Kontraindikationen, die vor allem dem Schutz des Impfenden dienen, damit z. B. Komplikationen, die in zeitlicher Koinzidenz mit Erkrankungen auftreten, nicht als falsche Kausalität einer Impfung angelastet werden, sind „akute, behandlungsbedürftige Erkrankungen (siehe Epidemiologisches Bulletin 4.2024) bis 14 Tage nach Genesung“, Ausnahme sind postexpositionelle Impfungen. Ausdrücklich als kein Impf-Hindernis werden banale, auch subfebril (< 38.5°) verlaufende Infekte benannt oder entsprechende Inkubationen! Es gilt also die Regel: Nicht akut krank = Impfung möglich! Auch die Kontraindikation: „Mit Totimpfstoffen drei, mit Lebendimpfstoffen 14 Tage vor und nach einer Operation keine Vakzination!“ dient mehr dem Schutz des Operateurs, bzw. Impfarztes. Es gibt keinerlei Studien-gesicherte Hinweise auf irgendwelche Impf-induzierten Operations-Komplikationen.
Weitere häufig v. a.
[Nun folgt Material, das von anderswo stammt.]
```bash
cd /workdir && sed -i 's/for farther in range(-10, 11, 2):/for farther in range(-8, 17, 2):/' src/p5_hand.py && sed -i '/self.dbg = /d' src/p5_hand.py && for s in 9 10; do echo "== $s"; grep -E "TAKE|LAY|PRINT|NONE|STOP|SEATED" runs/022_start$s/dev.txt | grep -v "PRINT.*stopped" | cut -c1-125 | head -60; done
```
Impfungen im Rahmen der Grund-Immunisierung und fällige Auffrischungen verhindernde „falsche“ Kontraindikationen sind untenstehend aufgelistet (s. auch Faktenblatt „Richtige und falsche Kontraindikationen“ des RKI vom 1.3.2023):
Abschließend sei eine besonders fatale unrichtige Impf-Kontraindikation angesprochen: die Immunisierung von Frühgeborenen. Da diese z. B. aufgrund ihrer regelhaften Immunschwäche besonders gefährdet sind, schwere Verläufe und Komplikationen durch Impf-präsentable Erkrankungen zu erleiden, sollten bei solchen Risiko-Kindern zumindest alle von der STIKO empfohlenen Impfungen, unabhängig vom Gewicht, dem „echten Alter“ seit Geburt folgend realisiert werden!
Alles klar mit echten und falschen Impf-Kontraindikationen? Ab morgen ganz gewiss kein Anlass mehr, irgendwelche anstehenden Impfungen zu verschieben, gar zu versäumen!